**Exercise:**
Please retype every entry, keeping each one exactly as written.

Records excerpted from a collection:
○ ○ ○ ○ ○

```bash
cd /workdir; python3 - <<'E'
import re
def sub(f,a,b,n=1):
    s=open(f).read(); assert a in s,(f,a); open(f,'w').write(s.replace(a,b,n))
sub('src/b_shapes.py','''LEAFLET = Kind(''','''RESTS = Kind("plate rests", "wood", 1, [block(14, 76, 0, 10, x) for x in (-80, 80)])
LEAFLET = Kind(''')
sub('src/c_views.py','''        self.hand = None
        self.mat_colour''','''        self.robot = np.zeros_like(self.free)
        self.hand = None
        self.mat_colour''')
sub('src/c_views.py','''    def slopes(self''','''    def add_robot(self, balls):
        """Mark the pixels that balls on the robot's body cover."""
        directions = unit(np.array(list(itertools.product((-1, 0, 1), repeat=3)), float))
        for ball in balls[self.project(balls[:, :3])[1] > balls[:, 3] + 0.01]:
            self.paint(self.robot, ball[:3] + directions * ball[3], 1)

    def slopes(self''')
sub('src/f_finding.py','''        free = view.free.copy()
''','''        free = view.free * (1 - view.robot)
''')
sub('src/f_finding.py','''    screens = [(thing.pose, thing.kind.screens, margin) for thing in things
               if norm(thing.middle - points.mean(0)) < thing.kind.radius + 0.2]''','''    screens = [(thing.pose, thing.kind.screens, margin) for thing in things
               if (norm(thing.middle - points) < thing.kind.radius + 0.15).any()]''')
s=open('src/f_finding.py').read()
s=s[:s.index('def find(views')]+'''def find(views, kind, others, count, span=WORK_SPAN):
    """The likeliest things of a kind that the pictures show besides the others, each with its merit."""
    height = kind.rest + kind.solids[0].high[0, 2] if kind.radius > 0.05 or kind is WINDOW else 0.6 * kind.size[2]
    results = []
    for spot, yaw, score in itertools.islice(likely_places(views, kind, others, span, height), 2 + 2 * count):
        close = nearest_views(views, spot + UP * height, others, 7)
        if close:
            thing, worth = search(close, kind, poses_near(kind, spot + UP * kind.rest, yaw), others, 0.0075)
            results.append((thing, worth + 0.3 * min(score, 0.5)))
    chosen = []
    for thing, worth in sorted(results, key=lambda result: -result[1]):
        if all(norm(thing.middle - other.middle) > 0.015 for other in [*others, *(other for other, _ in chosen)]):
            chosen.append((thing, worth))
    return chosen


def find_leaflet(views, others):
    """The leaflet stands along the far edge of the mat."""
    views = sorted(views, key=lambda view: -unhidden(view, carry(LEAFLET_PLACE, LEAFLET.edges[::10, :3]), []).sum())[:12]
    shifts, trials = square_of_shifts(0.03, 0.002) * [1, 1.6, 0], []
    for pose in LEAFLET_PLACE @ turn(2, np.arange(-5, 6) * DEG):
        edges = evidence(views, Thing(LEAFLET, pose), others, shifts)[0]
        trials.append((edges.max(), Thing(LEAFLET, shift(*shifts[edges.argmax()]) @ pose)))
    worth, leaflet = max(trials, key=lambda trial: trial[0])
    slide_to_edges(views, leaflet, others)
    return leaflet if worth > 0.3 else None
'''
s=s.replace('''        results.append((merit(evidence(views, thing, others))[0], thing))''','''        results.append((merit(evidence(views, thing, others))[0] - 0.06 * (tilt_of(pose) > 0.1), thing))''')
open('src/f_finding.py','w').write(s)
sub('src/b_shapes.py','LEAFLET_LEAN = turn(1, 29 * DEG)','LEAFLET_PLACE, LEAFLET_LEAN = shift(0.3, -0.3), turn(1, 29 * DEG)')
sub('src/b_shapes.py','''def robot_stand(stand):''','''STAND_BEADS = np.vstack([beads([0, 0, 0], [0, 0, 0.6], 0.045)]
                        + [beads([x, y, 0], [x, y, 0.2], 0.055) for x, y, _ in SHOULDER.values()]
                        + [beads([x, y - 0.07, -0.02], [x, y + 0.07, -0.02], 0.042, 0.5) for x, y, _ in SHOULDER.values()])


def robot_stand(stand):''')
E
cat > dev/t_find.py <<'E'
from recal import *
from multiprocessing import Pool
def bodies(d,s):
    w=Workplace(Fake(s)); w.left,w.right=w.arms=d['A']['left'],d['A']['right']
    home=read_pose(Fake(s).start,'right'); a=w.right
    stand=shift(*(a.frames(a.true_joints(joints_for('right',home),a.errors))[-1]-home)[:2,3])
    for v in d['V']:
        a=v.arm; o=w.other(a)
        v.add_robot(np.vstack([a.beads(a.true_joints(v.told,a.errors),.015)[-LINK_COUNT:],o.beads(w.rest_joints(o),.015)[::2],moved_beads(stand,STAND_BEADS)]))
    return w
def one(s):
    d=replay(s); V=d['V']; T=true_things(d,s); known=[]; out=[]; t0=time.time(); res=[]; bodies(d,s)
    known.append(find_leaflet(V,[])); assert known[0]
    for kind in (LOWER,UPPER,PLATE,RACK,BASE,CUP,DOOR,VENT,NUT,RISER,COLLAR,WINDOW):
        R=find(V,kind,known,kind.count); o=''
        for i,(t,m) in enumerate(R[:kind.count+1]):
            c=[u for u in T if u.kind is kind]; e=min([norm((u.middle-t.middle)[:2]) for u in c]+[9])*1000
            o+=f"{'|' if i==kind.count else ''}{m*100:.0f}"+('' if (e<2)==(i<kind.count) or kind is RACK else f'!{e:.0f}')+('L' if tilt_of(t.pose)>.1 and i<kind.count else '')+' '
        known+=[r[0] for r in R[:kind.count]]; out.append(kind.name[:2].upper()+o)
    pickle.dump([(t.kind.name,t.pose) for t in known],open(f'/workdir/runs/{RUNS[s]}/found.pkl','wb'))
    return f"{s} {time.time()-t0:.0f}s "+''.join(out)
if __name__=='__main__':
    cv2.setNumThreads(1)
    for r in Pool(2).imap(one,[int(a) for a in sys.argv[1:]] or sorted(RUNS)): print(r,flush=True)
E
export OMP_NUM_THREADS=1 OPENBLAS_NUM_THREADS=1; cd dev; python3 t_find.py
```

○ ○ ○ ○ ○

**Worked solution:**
```bash
cd /workdir; python3 - <<'E'
import re
def sub(f,a,b,n=1):
    s=open(f).read(); assert a in s,(f,a); open(f,'w').write(s.replace(a,b,n))
sub('src/b_shapes.py','''LEAFLET = Kind(''','''RESTS = Kind("plate rests", "wood", 1, [block(14, 76, 0, 10, x) for x in (-80, 80)])
LEAFLET = Kind(''')
sub('src/c_views.py','''        self.hand = None
        self.mat_colour''','''        self.robot = np.zeros_like(self.free)
        self.hand = None
        self.mat_colour''')
sub('src/c_views.py','''    def slopes(self''','''    def add_robot(self, balls):
        """Mark the pixels that balls on the robot's body cover."""
        directions = unit(np.array(list(itertools.product((-1, 0, 1), repeat=3)), float))
        for ball in balls[self.project(balls[:, :3])[1] > balls[:, 3] + 0.01]:
            self.paint(self.robot, ball[:3] + directions * ball[3], 1)

    def slopes(self''')
sub('src/f_finding.py','''        free = view.free.copy()
''','''        free = view.free * (1 - view.robot)
''')
sub('src/f_finding.py','''    screens = [(thing.pose, thing.kind.screens, margin) for thing in things
               if norm(thing.middle - points.mean(0)) < thing.kind.radius + 0.2]''','''    screens = [(thing.pose, thing.kind.screens, margin) for thing in things
               if (norm(thing.middle - points) < thing.kind.radius + 0.15).any()]''')
s=open('src/f_finding.py').read()
s=s[:s.index('def find(views')]+'''def find(views, kind, others, count, span=WORK_SPAN):
    """The likeliest things of a kind that the pictures show besides the others, each with its merit."""
    height = kind.rest + kind.solids[0].high[0, 2] if kind.radius > 0.05 or kind is WINDOW else 0.6 * kind.size[2]
    results = []
    for spot, yaw, score in itertools.islice(likely_places(views, kind, others, span, height), 2 + 2 * count):
        close = nearest_views(views, spot + UP * height, others, 7)
        if close:
            thing, worth = search(close, kind, poses_near(kind, spot + UP * kind.rest, yaw), others, 0.0075)
            results.append((thing, worth + 0.3 * min(score, 0.5)))
    chosen = []
    for thing, worth in sorted(results, key=lambda result: -result[1]):
        if all(norm(thing.middle - other.middle) > 0.015 for other in [*others, *(other for other, _ in chosen)]):
            chosen.append((thing, worth))
    return chosen


def find_leaflet(views, others):
    """The leaflet stands along the far edge of the mat."""
    views = sorted(views, key=lambda view: -unhidden(view, carry(LEAFLET_PLACE, LEAFLET.edges[::10, :3]), []).sum())[:12]
    shifts, trials = square_of_shifts(0.03, 0.002) * [1, 1.6, 0], []
    for pose in LEAFLET_PLACE @ turn(2, np.arange(-5, 6) * DEG):
        edges = evidence(views, Thing(LEAFLET, pose), others, shifts)[0]
        trials.append((edges.max(), Thing(LEAFLET, shift(*shifts[edges.argmax()]) @ pose)))
    worth, leaflet = max(trials, key=lambda trial: trial[0])
    slide_to_edges(views, leaflet, others)
    return leaflet if worth > 0.3 else None
'''
s=s.replace('''        results.append((merit(evidence(views, thing, others))[0], thing))''','''        results.append((merit(evidence(views, thing, others))[0] - 0.06 * (tilt_of(pose) > 0.1), thing))''')
open('src/f_finding.py','w').write(s)
sub('src/b_shapes.py','LEAFLET_LEAN = turn(1, 29 * DEG)','LEAFLET_PLACE, LEAFLET_LEAN = shift(0.3, -0.3), turn(1, 29 * DEG)')
sub('src/b_shapes.py','''def robot_stand(stand):''','''STAND_BEADS = np.vstack([beads([0, 0, 0], [0, 0, 0.6], 0.045)]
                        + [beads([x, y, 0], [x, y, 0.2], 0.055) for x, y, _ in SHOULDER.values()]
                        + [beads([x, y - 0.07, -0.02], [x, y + 0.07, -0.02], 0.042, 0.5) for x, y, _ in SHOULDER.values()])


def robot_stand(stand):''')
E
cat > dev/t_find.py <<'E'
from recal import *
from multiprocessing import Pool
def bodies(d,s):
    w=Workplace(Fake(s)); w.left,w.right=w.arms=d['A']['left'],d['A']['right']
    home=read_pose(Fake(s).start,'right'); a=w.right
    stand=shift(*(a.frames(a.true_joints(joints_for('right',home),a.errors))[-1]-home)[:2,3])
    for v in d['V']:
        a=v.arm; o=w.other(a)
        v.add_robot(np.vstack([a.beads(a.true_joints(v.told,a.errors),.015)[-LINK_COUNT:],o.beads(w.rest_joints(o),.015)[::2],moved_beads(stand,STAND_BEADS)]))
    return w
def one(s):
    d=replay(s); V=d['V']; T=true_things(d,s); known=[]; out=[]; t0=time.time(); res=[]; bodies(d,s)
    known.append(find_leaflet(V,[])); assert known[0]
    for kind in (LOWER,UPPER,PLATE,RACK,BASE,CUP,DOOR,VENT,NUT,RISER,COLLAR,WINDOW):
        R=find(V,kind,known,kind.count); o=''
        for i,(t,m) in enumerate(R[:kind.count+1]):
            c=[u for u in T if u.kind is kind]; e=min([norm((u.middle-t.middle)[:2]) for u in c]+[9])*1000
            o+=f"{'|' if i==kind.count else ''}{m*100:.0f}"+('' if (e<2)==(i<kind.count) or kind is RACK else f'!{e:.0f}')+('L' if tilt_of(t.pose)>.1 and i<kind.count else '')+' '
        known+=[r[0] for r in R[:kind.count]]; out.append(kind.name[:2].upper()+o)
    pickle.dump([(t.kind.name,t.pose) for t in known],open(f'/workdir/runs/{RUNS[s]}/found.pkl','wb'))
    return f"{s} {time.time()-t0:.0f}s "+''.join(out)
if __name__=='__main__':
    cv2.setNumThreads(1)
    for r in Pool(2).imap(one,[int(a) for a in sys.argv[1:]] or sorted(RUNS)): print(r,flush=True)
E
export OMP_NUM_THREADS=1 OPENBLAS_NUM_THREADS=1; cd dev; python3 t_find.py
```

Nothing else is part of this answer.